Ouille, sauf erreur, il y a peut-être là matière à thèse :
"Modélisation d'un courant de pensée dans une nébuleuse intersidérale"
mais n'y a-t-il pas contradiction entre les constats
d'éparpillements individualistes (L'expansion de l'Univers est-elle finie ?)
et vouloir contracter des volumes d'espace mal circonscrits en groupes cohérents ?
L'invocation de la déesse Nouveauté (préfixe néo) n'est-elle pas souvent
qu'artifice commercial pour recycler du vieux matériel et le fourguer
sans scrupule à une clientèle peu instruite ?
Ou le sujet a-t-il mal passé l'épreuve de la traduction transatlantique ?
En tout état de cause, voici un titre dont l'effet d'annonce
se suffirait à lui-même, épargnant une lecture laborieuse
à pas mal de curieux(ses) si la catégorie qu'il vise
n'était pas si difficile à définir.
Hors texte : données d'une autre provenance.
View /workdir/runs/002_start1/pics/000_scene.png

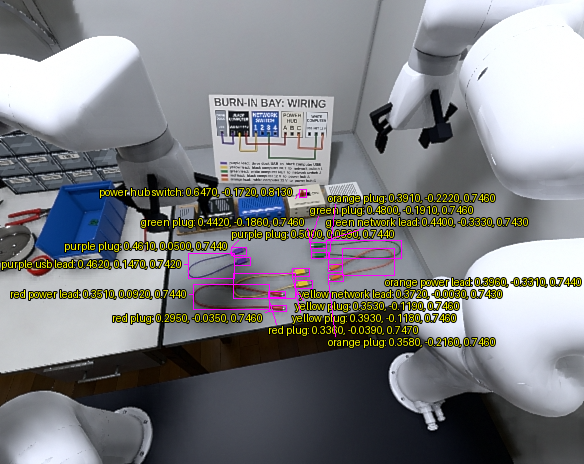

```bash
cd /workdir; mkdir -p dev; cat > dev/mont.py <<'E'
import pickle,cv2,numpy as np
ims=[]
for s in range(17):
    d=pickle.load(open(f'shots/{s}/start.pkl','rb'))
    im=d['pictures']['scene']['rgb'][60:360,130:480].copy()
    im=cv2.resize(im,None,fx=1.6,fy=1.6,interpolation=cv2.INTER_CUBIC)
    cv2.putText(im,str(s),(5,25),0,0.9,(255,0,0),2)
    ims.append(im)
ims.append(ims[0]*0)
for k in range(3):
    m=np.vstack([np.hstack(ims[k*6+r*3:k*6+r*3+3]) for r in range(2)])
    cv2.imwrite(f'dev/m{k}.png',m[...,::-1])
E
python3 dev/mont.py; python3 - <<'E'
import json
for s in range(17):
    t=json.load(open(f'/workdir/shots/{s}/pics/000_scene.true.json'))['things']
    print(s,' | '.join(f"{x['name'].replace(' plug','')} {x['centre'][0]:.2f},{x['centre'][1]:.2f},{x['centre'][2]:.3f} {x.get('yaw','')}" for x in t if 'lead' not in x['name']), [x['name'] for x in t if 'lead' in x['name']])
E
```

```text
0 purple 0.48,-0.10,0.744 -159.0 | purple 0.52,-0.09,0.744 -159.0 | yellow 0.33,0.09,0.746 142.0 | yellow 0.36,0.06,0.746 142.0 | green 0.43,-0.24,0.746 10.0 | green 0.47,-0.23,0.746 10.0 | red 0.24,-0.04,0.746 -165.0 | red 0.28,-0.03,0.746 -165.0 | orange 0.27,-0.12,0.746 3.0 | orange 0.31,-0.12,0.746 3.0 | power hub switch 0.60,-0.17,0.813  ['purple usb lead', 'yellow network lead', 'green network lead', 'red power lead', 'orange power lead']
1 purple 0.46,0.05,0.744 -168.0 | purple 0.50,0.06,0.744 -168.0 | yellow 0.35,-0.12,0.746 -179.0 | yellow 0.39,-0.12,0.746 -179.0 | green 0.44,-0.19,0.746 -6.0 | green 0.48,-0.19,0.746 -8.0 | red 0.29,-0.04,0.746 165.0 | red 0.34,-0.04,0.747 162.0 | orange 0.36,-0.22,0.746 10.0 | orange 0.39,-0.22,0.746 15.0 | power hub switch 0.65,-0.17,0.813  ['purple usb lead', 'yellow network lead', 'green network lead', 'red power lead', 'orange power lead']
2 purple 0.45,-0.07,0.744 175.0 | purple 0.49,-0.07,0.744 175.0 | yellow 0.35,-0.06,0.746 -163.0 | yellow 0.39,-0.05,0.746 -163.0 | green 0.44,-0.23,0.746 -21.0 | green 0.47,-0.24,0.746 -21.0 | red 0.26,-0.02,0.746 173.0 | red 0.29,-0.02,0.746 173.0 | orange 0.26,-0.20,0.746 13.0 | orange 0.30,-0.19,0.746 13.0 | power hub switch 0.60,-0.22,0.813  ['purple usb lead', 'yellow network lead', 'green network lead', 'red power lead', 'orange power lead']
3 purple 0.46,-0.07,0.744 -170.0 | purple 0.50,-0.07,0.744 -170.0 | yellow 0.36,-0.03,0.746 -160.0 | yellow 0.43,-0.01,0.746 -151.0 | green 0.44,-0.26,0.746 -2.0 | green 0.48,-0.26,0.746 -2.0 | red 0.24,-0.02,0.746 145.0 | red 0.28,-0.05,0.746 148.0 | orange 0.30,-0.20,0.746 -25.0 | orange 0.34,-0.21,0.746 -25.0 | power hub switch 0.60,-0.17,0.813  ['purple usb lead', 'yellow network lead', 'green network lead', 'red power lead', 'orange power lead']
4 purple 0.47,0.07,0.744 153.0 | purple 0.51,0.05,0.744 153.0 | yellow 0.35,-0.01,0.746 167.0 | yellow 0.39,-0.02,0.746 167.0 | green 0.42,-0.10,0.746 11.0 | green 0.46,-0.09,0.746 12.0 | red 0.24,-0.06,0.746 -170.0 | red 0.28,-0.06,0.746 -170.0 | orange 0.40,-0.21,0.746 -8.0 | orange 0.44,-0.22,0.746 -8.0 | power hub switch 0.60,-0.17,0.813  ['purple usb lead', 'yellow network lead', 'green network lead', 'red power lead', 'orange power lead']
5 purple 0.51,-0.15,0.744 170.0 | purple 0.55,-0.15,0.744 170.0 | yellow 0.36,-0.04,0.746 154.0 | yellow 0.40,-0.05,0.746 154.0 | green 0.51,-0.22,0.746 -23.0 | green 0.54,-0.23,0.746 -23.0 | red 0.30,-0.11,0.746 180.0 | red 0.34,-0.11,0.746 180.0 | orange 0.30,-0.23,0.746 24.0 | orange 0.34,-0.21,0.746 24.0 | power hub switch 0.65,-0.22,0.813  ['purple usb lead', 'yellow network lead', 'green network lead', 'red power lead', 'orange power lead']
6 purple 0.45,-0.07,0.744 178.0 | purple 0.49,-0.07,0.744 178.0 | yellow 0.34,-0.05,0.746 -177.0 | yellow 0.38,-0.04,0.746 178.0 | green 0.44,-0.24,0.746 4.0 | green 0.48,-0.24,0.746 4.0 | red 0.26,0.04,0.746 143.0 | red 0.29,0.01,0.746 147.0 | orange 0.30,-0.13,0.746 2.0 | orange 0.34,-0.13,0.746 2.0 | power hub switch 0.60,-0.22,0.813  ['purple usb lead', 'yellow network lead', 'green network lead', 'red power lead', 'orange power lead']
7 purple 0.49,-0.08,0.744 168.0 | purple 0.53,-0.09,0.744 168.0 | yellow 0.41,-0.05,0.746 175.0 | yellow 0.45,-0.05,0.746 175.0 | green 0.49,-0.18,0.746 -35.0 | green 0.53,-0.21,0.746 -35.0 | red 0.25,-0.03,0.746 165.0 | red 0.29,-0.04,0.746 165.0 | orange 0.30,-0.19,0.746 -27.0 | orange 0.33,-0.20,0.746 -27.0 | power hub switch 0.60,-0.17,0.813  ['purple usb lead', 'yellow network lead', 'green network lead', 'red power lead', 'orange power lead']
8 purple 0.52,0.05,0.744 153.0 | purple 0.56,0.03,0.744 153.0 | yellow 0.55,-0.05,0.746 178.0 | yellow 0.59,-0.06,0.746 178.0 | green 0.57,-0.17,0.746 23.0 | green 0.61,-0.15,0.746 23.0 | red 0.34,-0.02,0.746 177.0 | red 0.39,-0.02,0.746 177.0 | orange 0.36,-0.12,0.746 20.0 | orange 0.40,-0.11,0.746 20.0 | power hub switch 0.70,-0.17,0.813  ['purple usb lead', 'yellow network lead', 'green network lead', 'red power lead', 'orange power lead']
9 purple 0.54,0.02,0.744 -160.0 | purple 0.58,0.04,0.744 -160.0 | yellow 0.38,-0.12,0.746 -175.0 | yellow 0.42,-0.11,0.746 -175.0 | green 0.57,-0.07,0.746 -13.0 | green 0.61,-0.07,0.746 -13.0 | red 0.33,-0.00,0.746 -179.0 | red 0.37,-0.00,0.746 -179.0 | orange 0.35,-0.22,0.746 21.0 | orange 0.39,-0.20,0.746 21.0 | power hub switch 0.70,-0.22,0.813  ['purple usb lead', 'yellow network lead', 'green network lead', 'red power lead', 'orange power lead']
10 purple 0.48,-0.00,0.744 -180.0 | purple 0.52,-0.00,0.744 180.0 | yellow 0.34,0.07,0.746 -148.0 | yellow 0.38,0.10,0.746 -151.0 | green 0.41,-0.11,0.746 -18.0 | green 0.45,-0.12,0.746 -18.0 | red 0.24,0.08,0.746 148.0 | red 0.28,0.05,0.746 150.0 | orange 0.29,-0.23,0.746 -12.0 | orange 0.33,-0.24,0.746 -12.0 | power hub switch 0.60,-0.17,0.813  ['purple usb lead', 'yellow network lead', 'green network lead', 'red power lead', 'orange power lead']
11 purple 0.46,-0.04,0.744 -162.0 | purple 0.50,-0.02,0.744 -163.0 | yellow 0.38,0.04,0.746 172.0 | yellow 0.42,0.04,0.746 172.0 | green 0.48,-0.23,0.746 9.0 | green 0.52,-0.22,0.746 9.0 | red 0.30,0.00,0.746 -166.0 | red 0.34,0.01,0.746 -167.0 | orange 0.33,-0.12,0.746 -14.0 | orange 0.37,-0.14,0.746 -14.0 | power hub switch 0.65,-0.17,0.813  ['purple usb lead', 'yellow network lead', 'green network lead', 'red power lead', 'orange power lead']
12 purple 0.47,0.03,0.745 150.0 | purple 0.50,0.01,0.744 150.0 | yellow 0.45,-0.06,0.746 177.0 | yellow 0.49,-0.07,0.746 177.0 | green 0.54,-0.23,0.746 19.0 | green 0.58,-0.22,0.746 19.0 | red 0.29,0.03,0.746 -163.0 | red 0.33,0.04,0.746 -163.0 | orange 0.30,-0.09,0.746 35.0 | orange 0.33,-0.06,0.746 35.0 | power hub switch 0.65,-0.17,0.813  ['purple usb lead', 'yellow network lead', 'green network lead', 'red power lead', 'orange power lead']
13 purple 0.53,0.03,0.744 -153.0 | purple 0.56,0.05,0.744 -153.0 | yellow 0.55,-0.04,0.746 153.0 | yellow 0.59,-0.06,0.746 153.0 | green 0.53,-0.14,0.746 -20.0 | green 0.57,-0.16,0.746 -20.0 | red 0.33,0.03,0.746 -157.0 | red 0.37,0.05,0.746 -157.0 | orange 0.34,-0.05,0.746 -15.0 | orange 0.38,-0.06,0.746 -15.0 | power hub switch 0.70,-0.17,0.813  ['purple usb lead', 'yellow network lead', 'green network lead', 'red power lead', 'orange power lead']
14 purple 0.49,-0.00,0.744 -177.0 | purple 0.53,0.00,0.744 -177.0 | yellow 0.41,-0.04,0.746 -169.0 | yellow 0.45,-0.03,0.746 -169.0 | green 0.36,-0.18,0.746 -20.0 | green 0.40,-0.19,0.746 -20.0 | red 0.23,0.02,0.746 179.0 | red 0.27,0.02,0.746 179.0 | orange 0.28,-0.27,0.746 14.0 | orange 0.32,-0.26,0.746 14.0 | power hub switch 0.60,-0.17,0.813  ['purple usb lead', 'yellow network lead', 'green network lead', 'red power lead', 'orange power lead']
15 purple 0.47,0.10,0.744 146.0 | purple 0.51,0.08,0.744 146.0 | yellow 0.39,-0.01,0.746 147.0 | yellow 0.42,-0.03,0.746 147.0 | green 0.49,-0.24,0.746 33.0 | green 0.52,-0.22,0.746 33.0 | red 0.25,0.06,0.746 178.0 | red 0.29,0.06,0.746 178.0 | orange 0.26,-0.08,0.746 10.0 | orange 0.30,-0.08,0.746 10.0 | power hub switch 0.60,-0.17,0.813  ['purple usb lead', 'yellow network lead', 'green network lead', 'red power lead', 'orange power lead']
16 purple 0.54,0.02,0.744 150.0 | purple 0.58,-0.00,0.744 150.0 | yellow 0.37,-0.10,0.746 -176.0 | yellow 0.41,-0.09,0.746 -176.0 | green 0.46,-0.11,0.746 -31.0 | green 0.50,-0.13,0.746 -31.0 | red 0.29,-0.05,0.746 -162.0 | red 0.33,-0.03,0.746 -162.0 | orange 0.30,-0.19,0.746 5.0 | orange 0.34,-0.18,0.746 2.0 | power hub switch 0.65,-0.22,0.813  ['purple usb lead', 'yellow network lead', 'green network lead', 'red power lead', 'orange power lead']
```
Sauf erreur.
Néopatchworkement.
Polémikoeur.
Cours camarade, le vieux monde est derrière toi
Et si ce discours qui dénonce la dérive de nos démocraties, n'avait pour seule fonction que de dissimuler l'angoisse de vieillards aigris mais encore en pleine possession de leurs moyens intellectuels ?
Comme bien des générations avant eux, ils font face à un monde qui n'a pas évolué comme ils l'avaient prédit, qui leur semble hostile, et dont ils se sentent exclus.
El Gato
Cool
Cela faisait longtemps que la police d'état n'était intervenu sur les dérapages de quelques social traitres ! Chouette ! Hey, j'ai noté quelques noms, on va t'envoyer ça en cap de travail ça va pas trainer :
- Gilles Lipovetski. Il a dit "L’invention de la pilule ou d’internet a plus bouleversé nos modes de vie et fait plus changer le monde que les antiennes trostkystes." Et aussi "Mais ces manifestations anti-CPE traduisent aussi une réalité nettement plus préoccupante : la peur du changement, l’immobilisme, la phobie anti-libérale, le refus de toute forme de “flexibilité” un mot devenu aujourd’hui presque obscène." D'autres pas très net encore ici : http://ceciiil.wordpress.com/2009/01/16/gilles-lipovetsky-la-societe-de-... - c'est bien internet : tout est consigné.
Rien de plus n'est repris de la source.